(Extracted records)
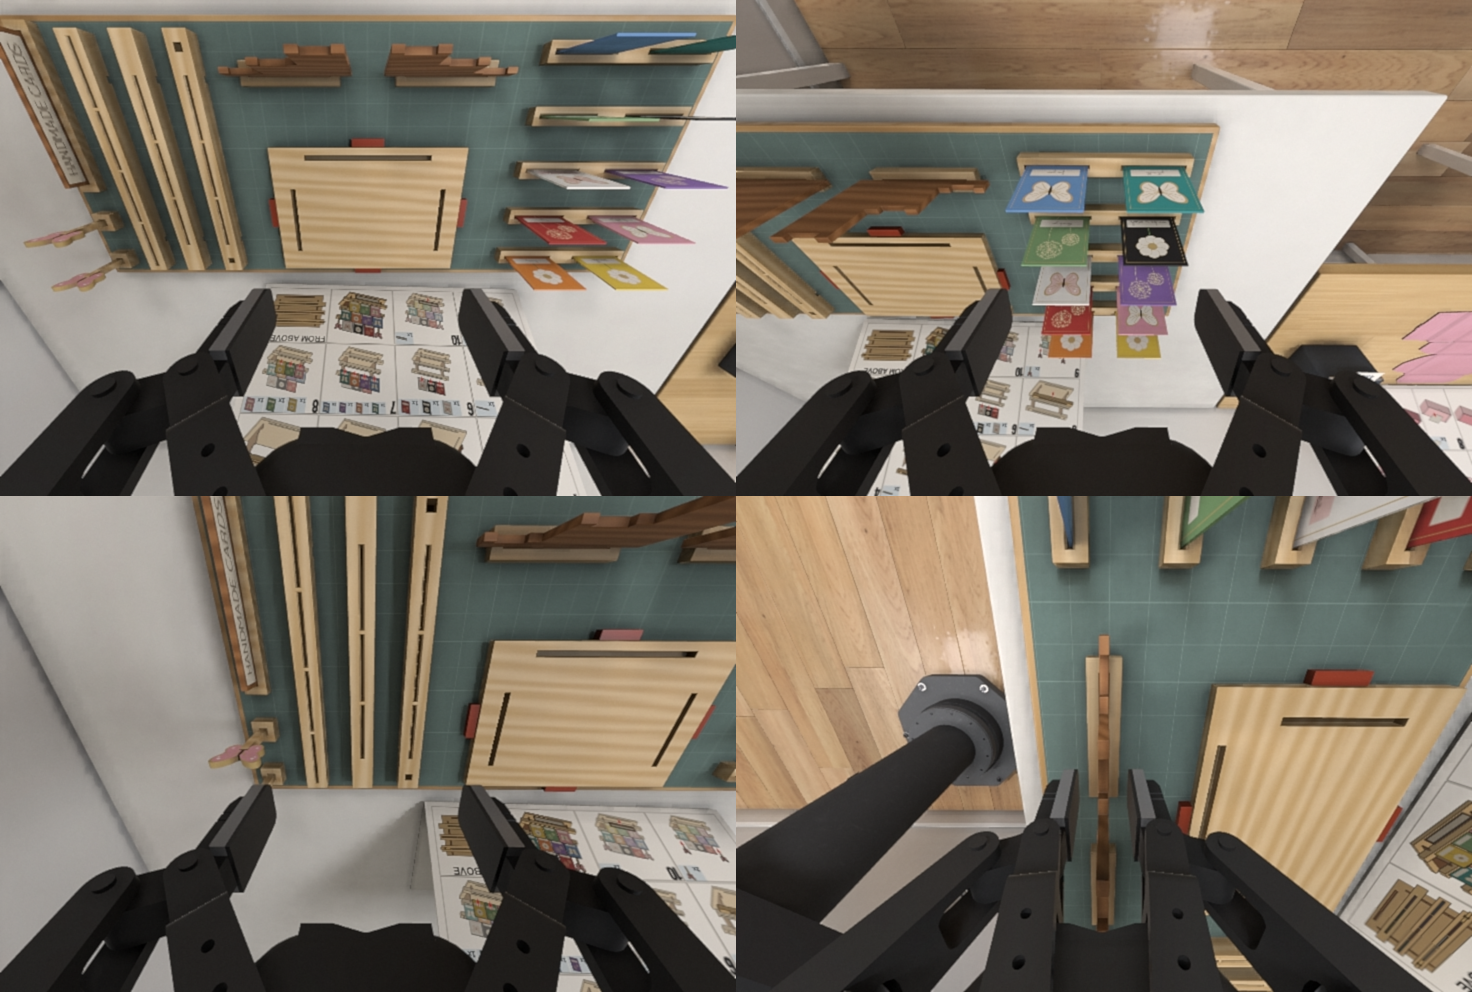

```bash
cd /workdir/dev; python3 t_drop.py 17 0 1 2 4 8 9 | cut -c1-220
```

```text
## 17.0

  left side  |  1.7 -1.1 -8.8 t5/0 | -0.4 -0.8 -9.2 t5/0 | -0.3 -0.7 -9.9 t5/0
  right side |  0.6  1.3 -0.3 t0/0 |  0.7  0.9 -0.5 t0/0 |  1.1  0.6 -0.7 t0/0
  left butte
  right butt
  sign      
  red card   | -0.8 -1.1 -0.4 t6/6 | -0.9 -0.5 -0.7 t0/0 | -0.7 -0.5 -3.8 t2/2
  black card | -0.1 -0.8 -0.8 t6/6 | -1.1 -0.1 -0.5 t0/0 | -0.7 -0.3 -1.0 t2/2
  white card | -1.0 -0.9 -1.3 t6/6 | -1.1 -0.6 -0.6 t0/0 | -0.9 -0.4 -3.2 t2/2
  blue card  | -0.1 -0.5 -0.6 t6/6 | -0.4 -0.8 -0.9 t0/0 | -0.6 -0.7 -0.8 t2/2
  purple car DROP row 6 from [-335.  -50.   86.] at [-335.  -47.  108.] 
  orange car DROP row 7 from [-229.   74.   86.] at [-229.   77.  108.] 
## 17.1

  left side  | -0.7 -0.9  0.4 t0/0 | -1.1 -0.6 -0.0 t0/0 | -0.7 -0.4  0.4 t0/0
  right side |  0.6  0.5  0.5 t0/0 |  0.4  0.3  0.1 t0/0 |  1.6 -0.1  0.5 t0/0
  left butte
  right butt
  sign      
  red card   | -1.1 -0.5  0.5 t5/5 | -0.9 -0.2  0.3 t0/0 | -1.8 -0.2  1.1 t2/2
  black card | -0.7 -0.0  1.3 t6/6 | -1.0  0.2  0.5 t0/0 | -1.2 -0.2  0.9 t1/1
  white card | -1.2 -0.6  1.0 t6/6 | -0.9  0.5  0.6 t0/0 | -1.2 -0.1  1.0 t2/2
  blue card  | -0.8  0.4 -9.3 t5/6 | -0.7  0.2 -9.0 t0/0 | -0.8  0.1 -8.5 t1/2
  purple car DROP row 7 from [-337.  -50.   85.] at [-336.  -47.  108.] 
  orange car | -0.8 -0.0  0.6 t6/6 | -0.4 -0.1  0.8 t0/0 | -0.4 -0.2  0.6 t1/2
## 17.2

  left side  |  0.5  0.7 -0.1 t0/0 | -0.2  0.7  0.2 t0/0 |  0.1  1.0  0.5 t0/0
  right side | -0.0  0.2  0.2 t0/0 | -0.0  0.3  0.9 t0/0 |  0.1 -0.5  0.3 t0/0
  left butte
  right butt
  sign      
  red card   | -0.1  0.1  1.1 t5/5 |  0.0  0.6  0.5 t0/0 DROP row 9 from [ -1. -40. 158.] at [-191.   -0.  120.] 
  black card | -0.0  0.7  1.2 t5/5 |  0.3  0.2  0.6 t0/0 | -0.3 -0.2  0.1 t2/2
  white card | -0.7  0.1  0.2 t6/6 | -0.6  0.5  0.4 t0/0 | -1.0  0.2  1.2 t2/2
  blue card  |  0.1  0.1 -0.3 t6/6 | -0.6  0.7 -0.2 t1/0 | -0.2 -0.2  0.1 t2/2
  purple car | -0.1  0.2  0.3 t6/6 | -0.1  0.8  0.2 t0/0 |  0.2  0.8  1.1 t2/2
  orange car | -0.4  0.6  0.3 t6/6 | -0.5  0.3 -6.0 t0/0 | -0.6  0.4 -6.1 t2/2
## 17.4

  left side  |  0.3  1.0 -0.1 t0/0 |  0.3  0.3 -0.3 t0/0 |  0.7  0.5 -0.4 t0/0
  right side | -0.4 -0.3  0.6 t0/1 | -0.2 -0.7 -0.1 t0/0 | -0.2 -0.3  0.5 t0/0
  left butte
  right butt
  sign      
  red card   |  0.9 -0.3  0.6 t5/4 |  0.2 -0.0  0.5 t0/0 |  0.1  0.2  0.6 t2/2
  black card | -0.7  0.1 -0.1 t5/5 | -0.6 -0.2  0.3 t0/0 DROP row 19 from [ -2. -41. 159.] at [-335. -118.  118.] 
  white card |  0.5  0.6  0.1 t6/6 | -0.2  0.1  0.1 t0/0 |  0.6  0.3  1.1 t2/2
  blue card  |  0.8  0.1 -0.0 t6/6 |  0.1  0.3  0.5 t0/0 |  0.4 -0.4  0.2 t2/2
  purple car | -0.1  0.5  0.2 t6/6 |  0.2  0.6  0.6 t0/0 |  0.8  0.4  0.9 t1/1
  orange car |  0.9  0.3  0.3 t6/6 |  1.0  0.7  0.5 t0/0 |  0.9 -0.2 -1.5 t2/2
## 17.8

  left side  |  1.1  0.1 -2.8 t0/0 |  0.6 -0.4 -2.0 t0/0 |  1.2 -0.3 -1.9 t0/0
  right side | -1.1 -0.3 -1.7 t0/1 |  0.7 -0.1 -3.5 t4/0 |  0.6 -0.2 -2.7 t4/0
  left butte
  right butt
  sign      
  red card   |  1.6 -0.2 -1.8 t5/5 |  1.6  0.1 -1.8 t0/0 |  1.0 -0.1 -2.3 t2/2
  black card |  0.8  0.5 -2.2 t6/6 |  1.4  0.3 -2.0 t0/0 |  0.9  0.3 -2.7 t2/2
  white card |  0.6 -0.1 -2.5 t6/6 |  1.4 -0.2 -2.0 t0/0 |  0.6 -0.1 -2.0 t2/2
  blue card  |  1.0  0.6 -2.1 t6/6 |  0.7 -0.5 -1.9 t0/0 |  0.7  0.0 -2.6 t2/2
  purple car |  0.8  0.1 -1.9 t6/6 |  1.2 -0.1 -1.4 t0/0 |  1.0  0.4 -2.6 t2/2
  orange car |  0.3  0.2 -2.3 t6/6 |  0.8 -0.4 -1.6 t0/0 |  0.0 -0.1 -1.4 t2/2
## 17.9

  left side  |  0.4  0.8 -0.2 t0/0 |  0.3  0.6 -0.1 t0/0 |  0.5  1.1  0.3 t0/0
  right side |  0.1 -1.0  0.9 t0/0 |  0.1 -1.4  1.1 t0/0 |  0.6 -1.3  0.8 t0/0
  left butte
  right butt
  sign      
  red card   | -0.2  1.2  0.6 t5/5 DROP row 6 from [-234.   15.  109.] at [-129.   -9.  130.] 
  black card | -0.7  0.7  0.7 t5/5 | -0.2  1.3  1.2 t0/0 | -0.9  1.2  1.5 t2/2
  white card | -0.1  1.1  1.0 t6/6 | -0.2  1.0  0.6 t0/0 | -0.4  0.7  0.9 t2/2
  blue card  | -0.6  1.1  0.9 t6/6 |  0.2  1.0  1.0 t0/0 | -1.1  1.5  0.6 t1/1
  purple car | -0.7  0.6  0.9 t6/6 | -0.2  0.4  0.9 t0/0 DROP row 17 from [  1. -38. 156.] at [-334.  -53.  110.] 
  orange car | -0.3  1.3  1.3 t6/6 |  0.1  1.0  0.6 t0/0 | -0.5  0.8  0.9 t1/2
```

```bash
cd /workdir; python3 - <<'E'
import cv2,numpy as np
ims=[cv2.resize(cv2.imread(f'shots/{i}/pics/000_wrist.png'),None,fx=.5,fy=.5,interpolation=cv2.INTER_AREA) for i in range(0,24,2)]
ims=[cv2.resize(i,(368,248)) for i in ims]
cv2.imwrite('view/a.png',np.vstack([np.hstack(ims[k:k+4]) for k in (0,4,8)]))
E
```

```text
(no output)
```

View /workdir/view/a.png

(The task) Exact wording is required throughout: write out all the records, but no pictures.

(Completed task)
```bash
cd /workdir/dev; python3 t_drop.py 17 0 1 2 4 8 9 | cut -c1-220
```

```text
## 17.0

  left side  |  1.7 -1.1 -8.8 t5/0 | -0.4 -0.8 -9.2 t5/0 | -0.3 -0.7 -9.9 t5/0
  right side |  0.6  1.3 -0.3 t0/0 |  0.7  0.9 -0.5 t0/0 |  1.1  0.6 -0.7 t0/0
  left butte
  right butt
  sign      
  red card   | -0.8 -1.1 -0.4 t6/6 | -0.9 -0.5 -0.7 t0/0 | -0.7 -0.5 -3.8 t2/2
  black card | -0.1 -0.8 -0.8 t6/6 | -1.1 -0.1 -0.5 t0/0 | -0.7 -0.3 -1.0 t2/2
  white card | -1.0 -0.9 -1.3 t6/6 | -1.1 -0.6 -0.6 t0/0 | -0.9 -0.4 -3.2 t2/2
  blue card  | -0.1 -0.5 -0.6 t6/6 | -0.4 -0.8 -0.9 t0/0 | -0.6 -0.7 -0.8 t2/2
  purple car DROP row 6 from [-335.  -50.   86.] at [-335.  -47.  108.] 
  orange car DROP row 7 from [-229.   74.   86.] at [-229.   77.  108.] 
## 17.1

  left side  | -0.7 -0.9  0.4 t0/0 | -1.1 -0.6 -0.0 t0/0 | -0.7 -0.4  0.4 t0/0
  right side |  0.6  0.5  0.5 t0/0 |  0.4  0.3  0.1 t0/0 |  1.6 -0.1  0.5 t0/0
  left butte
  right butt
  sign      
  red card   | -1.1 -0.5  0.5 t5/5 | -0.9 -0.2  0.3 t0/0 | -1.8 -0.2  1.1 t2/2
  black card | -0.7 -0.0  1.3 t6/6 | -1.0  0.2  0.5 t0/0 | -1.2 -0.2  0.9 t1/1
  white card | -1.2 -0.6  1.0 t6/6 | -0.9  0.5  0.6 t0/0 | -1.2 -0.1  1.0 t2/2
  blue card  | -0.8  0.4 -9.3 t5/6 | -0.7  0.2 -9.0 t0/0 | -0.8  0.1 -8.5 t1/2
  purple car DROP row 7 from [-337.  -50.   85.] at [-336.  -47.  108.] 
  orange car | -0.8 -0.0  0.6 t6/6 | -0.4 -0.1  0.8 t0/0 | -0.4 -0.2  0.6 t1/2
## 17.2

  left side  |  0.5  0.7 -0.1 t0/0 | -0.2  0.7  0.2 t0/0 |  0.1  1.0  0.5 t0/0
  right side | -0.0  0.2  0.2 t0/0 | -0.0  0.3  0.9 t0/0 |  0.1 -0.5  0.3 t0/0
  left butte
  right butt
  sign      
  red card   | -0.1  0.1  1.1 t5/5 |  0.0  0.6  0.5 t0/0 DROP row 9 from [ -1. -40. 158.] at [-191.   -0.  120.] 
  black card | -0.0  0.7  1.2 t5/5 |  0.3  0.2  0.6 t0/0 | -0.3 -0.2  0.1 t2/2
  white card | -0.7  0.1  0.2 t6/6 | -0.6  0.5  0.4 t0/0 | -1.0  0.2  1.2 t2/2
  blue card  |  0.1  0.1 -0.3 t6/6 | -0.6  0.7 -0.2 t1/0 | -0.2 -0.2  0.1 t2/2
  purple car | -0.1  0.2  0.3 t6/6 | -0.1  0.8  0.2 t0/0 |  0.2  0.8  1.1 t2/2
  orange car | -0.4  0.6  0.3 t6/6 | -0.5  0.3 -6.0 t0/0 | -0.6  0.4 -6.1 t2/2
## 17.4

  left side  |  0.3  1.0 -0.1 t0/0 |  0.3  0.3 -0.3 t0/0 |  0.7  0.5 -0.4 t0/0
  right side | -0.4 -0.3  0.6 t0/1 | -0.2 -0.7 -0.1 t0/0 | -0.2 -0.3  0.5 t0/0
  left butte
  right butt
  sign      
  red card   |  0.9 -0.3  0.6 t5/4 |  0.2 -0.0  0.5 t0/0 |  0.1  0.2  0.6 t2/2
  black card | -0.7  0.1 -0.1 t5/5 | -0.6 -0.2  0.3 t0/0 DROP row 19 from [ -2. -41. 159.] at [-335. -118.  118.] 
  white card |  0.5  0.6  0.1 t6/6 | -0.2  0.1  0.1 t0/0 |  0.6  0.3  1.1 t2/2
  blue card  |  0.8  0.1 -0.0 t6/6 |  0.1  0.3  0.5 t0/0 |  0.4 -0.4  0.2 t2/2
  purple car | -0.1  0.5  0.2 t6/6 |  0.2  0.6  0.6 t0/0 |  0.8  0.4  0.9 t1/1
  orange car |  0.9  0.3  0.3 t6/6 |  1.0  0.7  0.5 t0/0 |  0.9 -0.2 -1.5 t2/2
## 17.8

  left side  |  1.1  0.1 -2.8 t0/0 |  0.6 -0.4 -2.0 t0/0 |  1.2 -0.3 -1.9 t0/0
  right side | -1.1 -0.3 -1.7 t0/1 |  0.7 -0.1 -3.5 t4/0 |  0.6 -0.2 -2.7 t4/0
  left butte
  right butt
  sign      
  red card   |  1.6 -0.2 -1.8 t5/5 |  1.6  0.1 -1.8 t0/0 |  1.0 -0.1 -2.3 t2/2
  black card |  0.8  0.5 -2.2 t6/6 |  1.4  0.3 -2.0 t0/0 |  0.9  0.3 -2.7 t2/2
  white card |  0.6 -0.1 -2.5 t6/6 |  1.4 -0.2 -2.0 t0/0 |  0.6 -0.1 -2.0 t2/2
  blue card  |  1.0  0.6 -2.1 t6/6 |  0.7 -0.5 -1.9 t0/0 |  0.7  0.0 -2.6 t2/2
  purple car |  0.8  0.1 -1.9 t6/6 |  1.2 -0.1 -1.4 t0/0 |  1.0  0.4 -2.6 t2/2
  orange car |  0.3  0.2 -2.3 t6/6 |  0.8 -0.4 -1.6 t0/0 |  0.0 -0.1 -1.4 t2/2
## 17.9

  left side  |  0.4  0.8 -0.2 t0/0 |  0.3  0.6 -0.1 t0/0 |  0.5  1.1  0.3 t0/0
  right side |  0.1 -1.0  0.9 t0/0 |  0.1 -1.4  1.1 t0/0 |  0.6 -1.3  0.8 t0/0
  left butte
  right butt
  sign      
  red card   | -0.2  1.2  0.6 t5/5 DROP row 6 from [-234.   15.  109.] at [-129.   -9.  130.] 
  black card | -0.7  0.7  0.7 t5/5 | -0.2  1.3  1.2 t0/0 | -0.9  1.2  1.5 t2/2
  white card | -0.1  1.1  1.0 t6/6 | -0.2  1.0  0.6 t0/0 | -0.4  0.7  0.9 t2/2
  blue card  | -0.6  1.1  0.9 t6/6 |  0.2  1.0  1.0 t0/0 | -1.1  1.5  0.6 t1/1
  purple car | -0.7  0.6  0.9 t6/6 | -0.2  0.4  0.9 t0/0 DROP row 17 from [  1. -38. 156.] at [-334.  -53.  110.] 
  orange car | -0.3  1.3  1.3 t6/6 |  0.1  1.0  0.6 t0/0 | -0.5  0.8  0.9 t1/2
```

```bash
cd /workdir; python3 - <<'E'
import cv2,numpy as np
ims=[cv2.resize(cv2.imread(f'shots/{i}/pics/000_wrist.png'),None,fx=.5,fy=.5,interpolation=cv2.INTER_AREA) for i in range(0,24,2)]
ims=[cv2.resize(i,(368,248)) for i in ims]
cv2.imwrite('view/a.png',np.vstack([np.hstack(ims[k:k+4]) for k in (0,4,8)]))
E
```

```text
(no output)
```

View /workdir/view/a.png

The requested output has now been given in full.